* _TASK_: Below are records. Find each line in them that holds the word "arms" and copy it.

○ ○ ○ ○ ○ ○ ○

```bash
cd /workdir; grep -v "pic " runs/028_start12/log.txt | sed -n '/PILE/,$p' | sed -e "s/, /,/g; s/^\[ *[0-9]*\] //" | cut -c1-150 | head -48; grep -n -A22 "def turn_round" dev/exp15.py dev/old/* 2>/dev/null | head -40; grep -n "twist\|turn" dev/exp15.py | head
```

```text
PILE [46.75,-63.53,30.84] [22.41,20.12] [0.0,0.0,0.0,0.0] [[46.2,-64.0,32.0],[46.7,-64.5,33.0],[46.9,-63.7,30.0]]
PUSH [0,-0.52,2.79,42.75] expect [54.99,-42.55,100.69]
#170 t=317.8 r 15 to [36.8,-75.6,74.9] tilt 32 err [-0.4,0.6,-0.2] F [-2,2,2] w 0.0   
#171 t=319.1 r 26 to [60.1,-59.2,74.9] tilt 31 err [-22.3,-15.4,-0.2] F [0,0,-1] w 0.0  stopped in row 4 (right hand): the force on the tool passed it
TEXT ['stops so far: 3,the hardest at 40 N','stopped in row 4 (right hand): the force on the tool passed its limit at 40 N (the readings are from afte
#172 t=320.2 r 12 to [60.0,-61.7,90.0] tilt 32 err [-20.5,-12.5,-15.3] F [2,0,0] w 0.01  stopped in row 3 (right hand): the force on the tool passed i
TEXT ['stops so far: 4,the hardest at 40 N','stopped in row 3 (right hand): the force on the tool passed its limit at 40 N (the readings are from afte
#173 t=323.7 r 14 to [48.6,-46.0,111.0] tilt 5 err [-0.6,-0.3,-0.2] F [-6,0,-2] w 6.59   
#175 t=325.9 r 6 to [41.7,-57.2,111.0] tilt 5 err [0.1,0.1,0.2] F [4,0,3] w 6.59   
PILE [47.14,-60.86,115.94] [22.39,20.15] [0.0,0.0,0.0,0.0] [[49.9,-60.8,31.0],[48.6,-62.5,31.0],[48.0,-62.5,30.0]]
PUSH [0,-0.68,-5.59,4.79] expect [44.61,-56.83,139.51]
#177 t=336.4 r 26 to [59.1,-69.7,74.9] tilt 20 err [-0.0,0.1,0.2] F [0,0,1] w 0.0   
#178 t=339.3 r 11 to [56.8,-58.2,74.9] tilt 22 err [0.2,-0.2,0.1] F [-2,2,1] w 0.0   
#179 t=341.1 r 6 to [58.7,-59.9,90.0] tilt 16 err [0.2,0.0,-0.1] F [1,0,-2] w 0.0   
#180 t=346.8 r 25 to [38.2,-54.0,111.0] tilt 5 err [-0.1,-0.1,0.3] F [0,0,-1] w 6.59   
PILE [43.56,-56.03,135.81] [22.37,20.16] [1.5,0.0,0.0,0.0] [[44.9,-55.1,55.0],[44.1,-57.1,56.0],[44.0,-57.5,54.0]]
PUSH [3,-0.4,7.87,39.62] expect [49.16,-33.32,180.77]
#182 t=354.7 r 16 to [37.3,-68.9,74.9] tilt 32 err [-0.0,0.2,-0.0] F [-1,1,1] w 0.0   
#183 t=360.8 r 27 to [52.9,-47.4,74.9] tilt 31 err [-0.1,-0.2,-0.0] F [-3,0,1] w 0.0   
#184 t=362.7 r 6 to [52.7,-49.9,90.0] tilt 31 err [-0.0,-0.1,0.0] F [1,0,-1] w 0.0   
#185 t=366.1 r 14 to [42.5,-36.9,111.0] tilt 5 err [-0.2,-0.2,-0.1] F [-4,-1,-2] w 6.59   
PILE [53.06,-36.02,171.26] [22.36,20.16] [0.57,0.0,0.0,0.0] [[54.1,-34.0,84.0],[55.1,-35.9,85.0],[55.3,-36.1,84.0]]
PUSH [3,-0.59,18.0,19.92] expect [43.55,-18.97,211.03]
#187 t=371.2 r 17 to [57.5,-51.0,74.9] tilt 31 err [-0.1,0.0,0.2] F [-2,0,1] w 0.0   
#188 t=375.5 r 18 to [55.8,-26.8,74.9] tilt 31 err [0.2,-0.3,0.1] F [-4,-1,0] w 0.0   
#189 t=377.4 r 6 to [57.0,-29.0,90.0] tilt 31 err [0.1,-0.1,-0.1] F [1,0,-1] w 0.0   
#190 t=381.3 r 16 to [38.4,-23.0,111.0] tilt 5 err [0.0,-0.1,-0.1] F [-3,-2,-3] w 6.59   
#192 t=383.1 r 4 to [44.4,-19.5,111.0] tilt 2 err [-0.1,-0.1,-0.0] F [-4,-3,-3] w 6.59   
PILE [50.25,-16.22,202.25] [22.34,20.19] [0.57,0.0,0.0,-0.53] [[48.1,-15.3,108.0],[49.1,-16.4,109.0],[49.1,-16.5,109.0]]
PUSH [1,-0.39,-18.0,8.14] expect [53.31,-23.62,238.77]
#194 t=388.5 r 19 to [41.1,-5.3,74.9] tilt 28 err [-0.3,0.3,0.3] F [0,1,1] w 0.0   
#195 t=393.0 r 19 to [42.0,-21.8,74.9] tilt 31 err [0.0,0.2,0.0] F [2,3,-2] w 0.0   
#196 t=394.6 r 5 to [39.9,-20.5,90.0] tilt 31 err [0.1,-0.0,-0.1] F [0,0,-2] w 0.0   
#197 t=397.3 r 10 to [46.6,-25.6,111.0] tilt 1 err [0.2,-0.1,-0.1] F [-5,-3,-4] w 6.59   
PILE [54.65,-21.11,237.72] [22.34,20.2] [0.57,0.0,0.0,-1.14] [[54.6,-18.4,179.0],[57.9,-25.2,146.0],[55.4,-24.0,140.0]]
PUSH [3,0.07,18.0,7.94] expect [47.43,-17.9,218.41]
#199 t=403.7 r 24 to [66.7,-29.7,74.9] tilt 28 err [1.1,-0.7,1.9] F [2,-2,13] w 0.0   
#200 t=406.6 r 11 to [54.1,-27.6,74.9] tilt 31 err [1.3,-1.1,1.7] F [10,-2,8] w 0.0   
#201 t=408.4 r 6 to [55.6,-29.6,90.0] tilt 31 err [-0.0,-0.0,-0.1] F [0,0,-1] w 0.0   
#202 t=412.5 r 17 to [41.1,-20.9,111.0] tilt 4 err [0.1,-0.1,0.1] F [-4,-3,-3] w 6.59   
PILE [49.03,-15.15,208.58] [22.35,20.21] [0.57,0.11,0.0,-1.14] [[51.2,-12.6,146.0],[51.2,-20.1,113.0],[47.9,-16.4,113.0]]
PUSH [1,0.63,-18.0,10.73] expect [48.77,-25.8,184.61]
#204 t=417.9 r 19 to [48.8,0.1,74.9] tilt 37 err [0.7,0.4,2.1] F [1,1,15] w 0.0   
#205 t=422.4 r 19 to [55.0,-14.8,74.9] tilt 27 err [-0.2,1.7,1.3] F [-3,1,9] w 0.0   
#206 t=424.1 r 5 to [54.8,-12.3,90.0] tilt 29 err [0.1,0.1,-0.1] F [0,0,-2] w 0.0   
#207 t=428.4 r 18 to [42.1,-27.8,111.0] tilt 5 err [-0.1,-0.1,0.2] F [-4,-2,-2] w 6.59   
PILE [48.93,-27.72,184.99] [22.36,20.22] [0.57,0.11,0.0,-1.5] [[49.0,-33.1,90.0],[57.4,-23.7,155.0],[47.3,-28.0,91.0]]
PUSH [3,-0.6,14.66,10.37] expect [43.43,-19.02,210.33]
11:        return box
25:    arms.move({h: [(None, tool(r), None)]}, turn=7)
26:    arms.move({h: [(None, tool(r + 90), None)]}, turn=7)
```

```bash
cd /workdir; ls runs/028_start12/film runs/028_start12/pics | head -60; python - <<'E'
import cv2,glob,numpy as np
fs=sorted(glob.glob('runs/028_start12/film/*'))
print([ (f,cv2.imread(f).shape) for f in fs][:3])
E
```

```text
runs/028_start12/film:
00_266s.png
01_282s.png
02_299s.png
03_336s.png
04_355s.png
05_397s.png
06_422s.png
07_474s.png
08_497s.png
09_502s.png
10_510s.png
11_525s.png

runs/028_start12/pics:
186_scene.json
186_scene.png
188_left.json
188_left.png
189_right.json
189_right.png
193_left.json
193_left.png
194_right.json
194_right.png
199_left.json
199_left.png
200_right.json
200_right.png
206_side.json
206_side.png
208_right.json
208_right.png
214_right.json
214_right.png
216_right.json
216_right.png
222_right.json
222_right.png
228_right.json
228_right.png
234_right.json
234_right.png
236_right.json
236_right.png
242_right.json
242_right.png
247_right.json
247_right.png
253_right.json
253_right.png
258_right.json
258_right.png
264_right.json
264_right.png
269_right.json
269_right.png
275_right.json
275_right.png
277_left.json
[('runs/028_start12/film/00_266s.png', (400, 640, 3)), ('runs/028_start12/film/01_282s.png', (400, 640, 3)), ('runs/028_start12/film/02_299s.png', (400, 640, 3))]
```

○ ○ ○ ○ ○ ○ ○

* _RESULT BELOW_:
25:    arms.move({h: [(None, tool(r), None)]}, turn=7)
26:    arms.move({h: [(None, tool(r + 90), None)]}, turn=7)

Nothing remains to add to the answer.